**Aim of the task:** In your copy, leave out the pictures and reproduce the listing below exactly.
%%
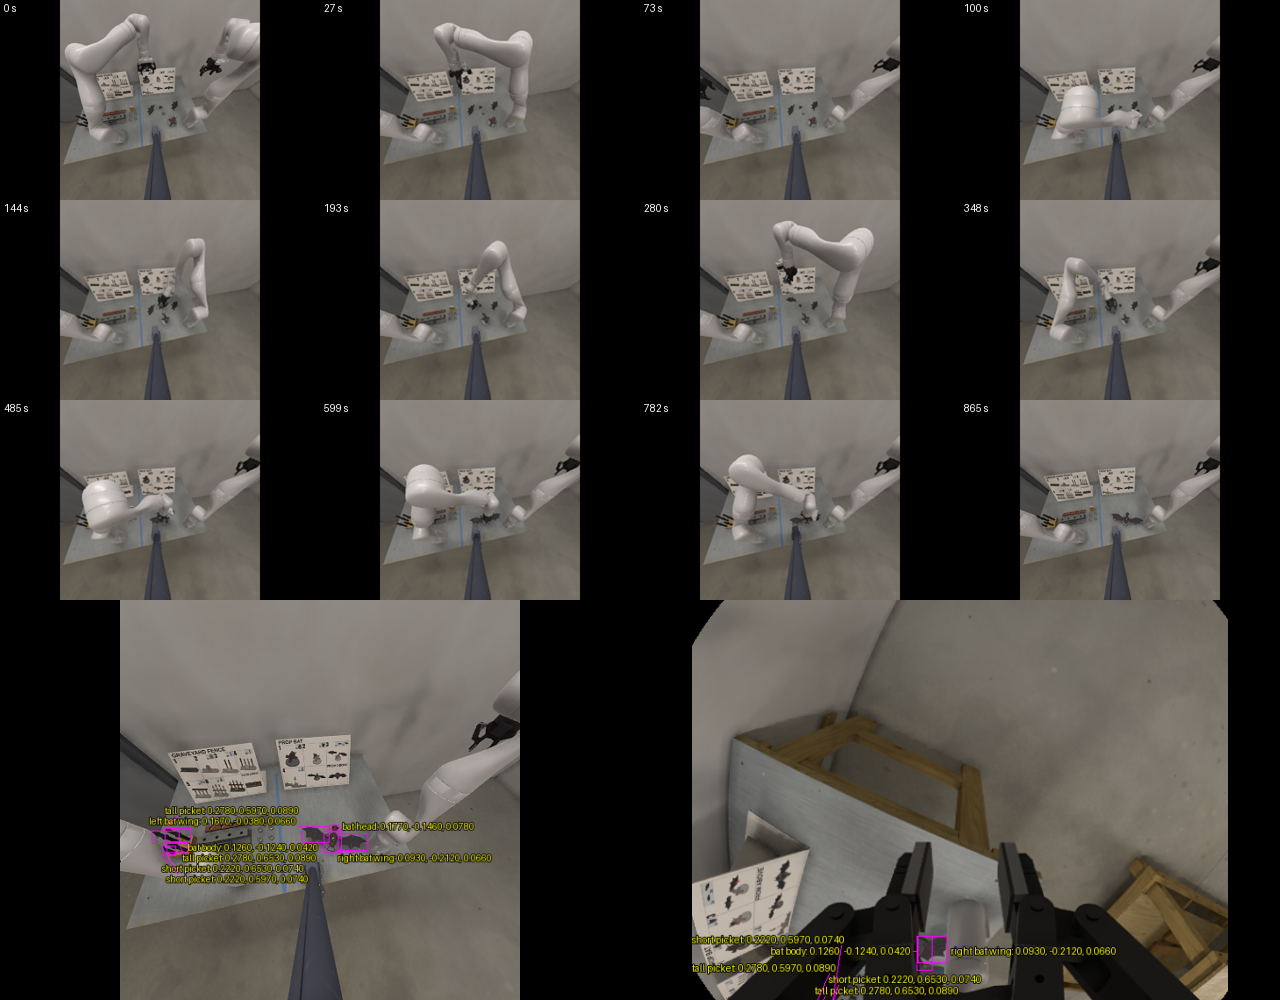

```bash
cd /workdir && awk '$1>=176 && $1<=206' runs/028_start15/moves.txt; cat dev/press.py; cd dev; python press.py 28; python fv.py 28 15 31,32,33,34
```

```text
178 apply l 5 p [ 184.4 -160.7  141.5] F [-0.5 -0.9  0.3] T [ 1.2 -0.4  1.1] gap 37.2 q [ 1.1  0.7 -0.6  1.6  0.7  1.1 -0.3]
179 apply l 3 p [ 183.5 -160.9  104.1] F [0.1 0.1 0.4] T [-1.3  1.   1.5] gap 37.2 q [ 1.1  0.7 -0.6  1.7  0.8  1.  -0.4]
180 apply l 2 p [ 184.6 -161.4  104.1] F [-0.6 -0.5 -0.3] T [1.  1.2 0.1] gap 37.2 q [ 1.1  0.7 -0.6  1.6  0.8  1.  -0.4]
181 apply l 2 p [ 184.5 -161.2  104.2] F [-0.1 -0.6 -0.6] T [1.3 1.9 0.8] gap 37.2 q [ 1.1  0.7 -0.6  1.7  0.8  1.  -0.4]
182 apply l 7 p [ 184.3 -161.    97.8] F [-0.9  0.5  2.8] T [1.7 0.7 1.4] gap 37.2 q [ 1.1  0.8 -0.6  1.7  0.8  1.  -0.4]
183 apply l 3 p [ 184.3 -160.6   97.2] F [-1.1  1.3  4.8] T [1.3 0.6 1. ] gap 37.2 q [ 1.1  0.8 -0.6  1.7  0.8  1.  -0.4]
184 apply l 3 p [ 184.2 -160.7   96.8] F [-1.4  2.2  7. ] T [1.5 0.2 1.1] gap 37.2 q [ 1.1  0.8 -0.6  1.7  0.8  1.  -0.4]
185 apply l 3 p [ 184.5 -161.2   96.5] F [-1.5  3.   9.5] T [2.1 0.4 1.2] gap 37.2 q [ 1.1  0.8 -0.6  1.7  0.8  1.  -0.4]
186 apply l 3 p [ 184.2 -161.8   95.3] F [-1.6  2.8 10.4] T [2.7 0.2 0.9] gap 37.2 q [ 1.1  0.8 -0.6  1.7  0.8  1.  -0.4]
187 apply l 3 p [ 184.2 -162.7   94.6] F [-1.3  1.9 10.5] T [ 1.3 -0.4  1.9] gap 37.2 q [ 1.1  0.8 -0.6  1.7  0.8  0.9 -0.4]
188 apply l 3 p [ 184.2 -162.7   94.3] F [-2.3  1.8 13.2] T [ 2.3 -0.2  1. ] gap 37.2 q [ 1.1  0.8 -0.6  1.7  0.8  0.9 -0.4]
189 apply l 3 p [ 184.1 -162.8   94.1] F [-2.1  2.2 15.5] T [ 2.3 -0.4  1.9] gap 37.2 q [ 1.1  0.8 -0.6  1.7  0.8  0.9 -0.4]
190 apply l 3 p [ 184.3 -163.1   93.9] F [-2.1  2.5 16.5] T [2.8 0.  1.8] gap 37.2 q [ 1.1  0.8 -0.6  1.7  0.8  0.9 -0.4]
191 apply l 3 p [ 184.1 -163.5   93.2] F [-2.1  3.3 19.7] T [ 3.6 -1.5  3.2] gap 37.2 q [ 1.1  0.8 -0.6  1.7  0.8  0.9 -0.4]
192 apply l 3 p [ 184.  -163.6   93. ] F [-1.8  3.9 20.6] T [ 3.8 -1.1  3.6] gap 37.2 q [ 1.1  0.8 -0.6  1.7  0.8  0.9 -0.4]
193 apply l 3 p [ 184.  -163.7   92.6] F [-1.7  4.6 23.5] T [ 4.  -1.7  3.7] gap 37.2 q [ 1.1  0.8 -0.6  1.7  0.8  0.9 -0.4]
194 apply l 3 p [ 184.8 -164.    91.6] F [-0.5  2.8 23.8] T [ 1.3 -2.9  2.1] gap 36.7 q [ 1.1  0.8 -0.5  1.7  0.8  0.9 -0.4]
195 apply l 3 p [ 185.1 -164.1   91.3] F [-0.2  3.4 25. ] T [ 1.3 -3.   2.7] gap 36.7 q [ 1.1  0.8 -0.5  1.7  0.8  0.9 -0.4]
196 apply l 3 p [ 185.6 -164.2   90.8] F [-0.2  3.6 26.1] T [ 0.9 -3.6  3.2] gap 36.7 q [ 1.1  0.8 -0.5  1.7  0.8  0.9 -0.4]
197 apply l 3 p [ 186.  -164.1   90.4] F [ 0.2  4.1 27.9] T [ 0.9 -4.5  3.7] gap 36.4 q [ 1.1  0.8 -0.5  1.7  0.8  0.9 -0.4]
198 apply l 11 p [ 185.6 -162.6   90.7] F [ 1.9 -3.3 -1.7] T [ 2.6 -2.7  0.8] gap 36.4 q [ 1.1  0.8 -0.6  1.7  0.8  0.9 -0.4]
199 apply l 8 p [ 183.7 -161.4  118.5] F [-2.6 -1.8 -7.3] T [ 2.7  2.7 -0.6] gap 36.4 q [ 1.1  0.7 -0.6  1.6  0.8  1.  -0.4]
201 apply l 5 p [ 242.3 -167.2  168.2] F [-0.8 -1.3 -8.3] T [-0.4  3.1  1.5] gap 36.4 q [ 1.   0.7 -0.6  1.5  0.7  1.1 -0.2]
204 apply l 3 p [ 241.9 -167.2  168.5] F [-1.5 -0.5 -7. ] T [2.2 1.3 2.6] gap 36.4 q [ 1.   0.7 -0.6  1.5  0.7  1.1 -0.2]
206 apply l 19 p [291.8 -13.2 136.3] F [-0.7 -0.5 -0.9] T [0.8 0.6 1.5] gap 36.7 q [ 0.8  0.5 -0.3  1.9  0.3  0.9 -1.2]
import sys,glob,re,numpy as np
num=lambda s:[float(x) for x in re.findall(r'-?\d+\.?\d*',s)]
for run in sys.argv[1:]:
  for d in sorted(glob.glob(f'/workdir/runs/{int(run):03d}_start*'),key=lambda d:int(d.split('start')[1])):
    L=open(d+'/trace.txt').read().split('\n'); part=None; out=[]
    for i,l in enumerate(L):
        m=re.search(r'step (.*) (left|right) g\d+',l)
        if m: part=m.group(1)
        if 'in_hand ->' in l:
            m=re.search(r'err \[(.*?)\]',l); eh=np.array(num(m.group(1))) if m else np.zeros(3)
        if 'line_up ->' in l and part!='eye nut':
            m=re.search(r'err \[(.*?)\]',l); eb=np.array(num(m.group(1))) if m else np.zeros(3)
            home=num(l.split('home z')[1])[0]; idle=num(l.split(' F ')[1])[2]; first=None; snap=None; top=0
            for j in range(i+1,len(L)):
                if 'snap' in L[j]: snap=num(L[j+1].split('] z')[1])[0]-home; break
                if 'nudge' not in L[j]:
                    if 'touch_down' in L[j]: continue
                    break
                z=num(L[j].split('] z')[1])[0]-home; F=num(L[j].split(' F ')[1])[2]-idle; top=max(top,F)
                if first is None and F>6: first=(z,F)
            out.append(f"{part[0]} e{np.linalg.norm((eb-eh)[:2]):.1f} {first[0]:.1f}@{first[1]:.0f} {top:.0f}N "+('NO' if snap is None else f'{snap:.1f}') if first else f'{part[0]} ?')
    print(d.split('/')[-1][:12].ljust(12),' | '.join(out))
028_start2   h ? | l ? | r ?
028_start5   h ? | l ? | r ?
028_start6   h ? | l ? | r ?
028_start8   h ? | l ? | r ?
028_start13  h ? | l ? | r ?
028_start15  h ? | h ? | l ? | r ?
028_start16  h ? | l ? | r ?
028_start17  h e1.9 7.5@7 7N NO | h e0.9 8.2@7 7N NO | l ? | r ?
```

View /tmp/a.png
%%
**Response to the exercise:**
```bash
cd /workdir && awk '$1>=176 && $1<=206' runs/028_start15/moves.txt; cat dev/press.py; cd dev; python press.py 28; python fv.py 28 15 31,32,33,34
```

```text
178 apply l 5 p [ 184.4 -160.7  141.5] F [-0.5 -0.9  0.3] T [ 1.2 -0.4  1.1] gap 37.2 q [ 1.1  0.7 -0.6  1.6  0.7  1.1 -0.3]
179 apply l 3 p [ 183.5 -160.9  104.1] F [0.1 0.1 0.4] T [-1.3  1.   1.5] gap 37.2 q [ 1.1  0.7 -0.6  1.7  0.8  1.  -0.4]
180 apply l 2 p [ 184.6 -161.4  104.1] F [-0.6 -0.5 -0.3] T [1.  1.2 0.1] gap 37.2 q [ 1.1  0.7 -0.6  1.6  0.8  1.  -0.4]
181 apply l 2 p [ 184.5 -161.2  104.2] F [-0.1 -0.6 -0.6] T [1.3 1.9 0.8] gap 37.2 q [ 1.1  0.7 -0.6  1.7  0.8  1.  -0.4]
182 apply l 7 p [ 184.3 -161.    97.8] F [-0.9  0.5  2.8] T [1.7 0.7 1.4] gap 37.2 q [ 1.1  0.8 -0.6  1.7  0.8  1.  -0.4]
183 apply l 3 p [ 184.3 -160.6   97.2] F [-1.1  1.3  4.8] T [1.3 0.6 1. ] gap 37.2 q [ 1.1  0.8 -0.6  1.7  0.8  1.  -0.4]
184 apply l 3 p [ 184.2 -160.7   96.8] F [-1.4  2.2  7. ] T [1.5 0.2 1.1] gap 37.2 q [ 1.1  0.8 -0.6  1.7  0.8  1.  -0.4]
185 apply l 3 p [ 184.5 -161.2   96.5] F [-1.5  3.   9.5] T [2.1 0.4 1.2] gap 37.2 q [ 1.1  0.8 -0.6  1.7  0.8  1.  -0.4]
186 apply l 3 p [ 184.2 -161.8   95.3] F [-1.6  2.8 10.4] T [2.7 0.2 0.9] gap 37.2 q [ 1.1  0.8 -0.6  1.7  0.8  1.  -0.4]
187 apply l 3 p [ 184.2 -162.7   94.6] F [-1.3  1.9 10.5] T [ 1.3 -0.4  1.9] gap 37.2 q [ 1.1  0.8 -0.6  1.7  0.8  0.9 -0.4]
188 apply l 3 p [ 184.2 -162.7   94.3] F [-2.3  1.8 13.2] T [ 2.3 -0.2  1. ] gap 37.2 q [ 1.1  0.8 -0.6  1.7  0.8  0.9 -0.4]
189 apply l 3 p [ 184.1 -162.8   94.1] F [-2.1  2.2 15.5] T [ 2.3 -0.4  1.9] gap 37.2 q [ 1.1  0.8 -0.6  1.7  0.8  0.9 -0.4]
190 apply l 3 p [ 184.3 -163.1   93.9] F [-2.1  2.5 16.5] T [2.8 0.  1.8] gap 37.2 q [ 1.1  0.8 -0.6  1.7  0.8  0.9 -0.4]
191 apply l 3 p [ 184.1 -163.5   93.2] F [-2.1  3.3 19.7] T [ 3.6 -1.5  3.2] gap 37.2 q [ 1.1  0.8 -0.6  1.7  0.8  0.9 -0.4]
192 apply l 3 p [ 184.  -163.6   93. ] F [-1.8  3.9 20.6] T [ 3.8 -1.1  3.6] gap 37.2 q [ 1.1  0.8 -0.6  1.7  0.8  0.9 -0.4]
193 apply l 3 p [ 184.  -163.7   92.6] F [-1.7  4.6 23.5] T [ 4.  -1.7  3.7] gap 37.2 q [ 1.1  0.8 -0.6  1.7  0.8  0.9 -0.4]
194 apply l 3 p [ 184.8 -164.    91.6] F [-0.5  2.8 23.8] T [ 1.3 -2.9  2.1] gap 36.7 q [ 1.1  0.8 -0.5  1.7  0.8  0.9 -0.4]
195 apply l 3 p [ 185.1 -164.1   91.3] F [-0.2  3.4 25. ] T [ 1.3 -3.   2.7] gap 36.7 q [ 1.1  0.8 -0.5  1.7  0.8  0.9 -0.4]
196 apply l 3 p [ 185.6 -164.2   90.8] F [-0.2  3.6 26.1] T [ 0.9 -3.6  3.2] gap 36.7 q [ 1.1  0.8 -0.5  1.7  0.8  0.9 -0.4]
197 apply l 3 p [ 186.  -164.1   90.4] F [ 0.2  4.1 27.9] T [ 0.9 -4.5  3.7] gap 36.4 q [ 1.1  0.8 -0.5  1.7  0.8  0.9 -0.4]
198 apply l 11 p [ 185.6 -162.6   90.7] F [ 1.9 -3.3 -1.7] T [ 2.6 -2.7  0.8] gap 36.4 q [ 1.1  0.8 -0.6  1.7  0.8  0.9 -0.4]
199 apply l 8 p [ 183.7 -161.4  118.5] F [-2.6 -1.8 -7.3] T [ 2.7  2.7 -0.6] gap 36.4 q [ 1.1  0.7 -0.6  1.6  0.8  1.  -0.4]
201 apply l 5 p [ 242.3 -167.2  168.2] F [-0.8 -1.3 -8.3] T [-0.4  3.1  1.5] gap 36.4 q [ 1.   0.7 -0.6  1.5  0.7  1.1 -0.2]
204 apply l 3 p [ 241.9 -167.2  168.5] F [-1.5 -0.5 -7. ] T [2.2 1.3 2.6] gap 36.4 q [ 1.   0.7 -0.6  1.5  0.7  1.1 -0.2]
206 apply l 19 p [291.8 -13.2 136.3] F [-0.7 -0.5 -0.9] T [0.8 0.6 1.5] gap 36.7 q [ 0.8  0.5 -0.3  1.9  0.3  0.9 -1.2]
import sys,glob,re,numpy as np
num=lambda s:[float(x) for x in re.findall(r'-?\d+\.?\d*',s)]
for run in sys.argv[1:]:
  for d in sorted(glob.glob(f'/workdir/runs/{int(run):03d}_start*'),key=lambda d:int(d.split('start')[1])):
    L=open(d+'/trace.txt').read().split('\n'); part=None; out=[]
    for i,l in enumerate(L):
        m=re.search(r'step (.*) (left|right) g\d+',l)
        if m: part=m.group(1)
        if 'in_hand ->' in l:
            m=re.search(r'err \[(.*?)\]',l); eh=np.array(num(m.group(1))) if m else np.zeros(3)
        if 'line_up ->' in l and part!='eye nut':
            m=re.search(r'err \[(.*?)\]',l); eb=np.array(num(m.group(1))) if m else np.zeros(3)
            home=num(l.split('home z')[1])[0]; idle=num(l.split(' F ')[1])[2]; first=None; snap=None; top=0
            for j in range(i+1,len(L)):
                if 'snap' in L[j]: snap=num(L[j+1].split('] z')[1])[0]-home; break
                if 'nudge' not in L[j]:
                    if 'touch_down' in L[j]: continue
                    break
                z=num(L[j].split('] z')[1])[0]-home; F=num(L[j].split(' F ')[1])[2]-idle; top=max(top,F)
                if first is None and F>6: first=(z,F)
            out.append(f"{part[0]} e{np.linalg.norm((eb-eh)[:2]):.1f} {first[0]:.1f}@{first[1]:.0f} {top:.0f}N "+('NO' if snap is None else f'{snap:.1f}') if first else f'{part[0]} ?')
    print(d.split('/')[-1][:12].ljust(12),' | '.join(out))
028_start2   h ? | l ? | r ?
028_start5   h ? | l ? | r ?
028_start6   h ? | l ? | r ?
028_start8   h ? | l ? | r ?
028_start13  h ? | l ? | r ?
028_start15  h ? | h ? | l ? | r ?
028_start16  h ? | l ? | r ?
028_start17  h e1.9 7.5@7 7N NO | h e0.9 8.2@7 7N NO | l ? | r ?
```

View /tmp/a.png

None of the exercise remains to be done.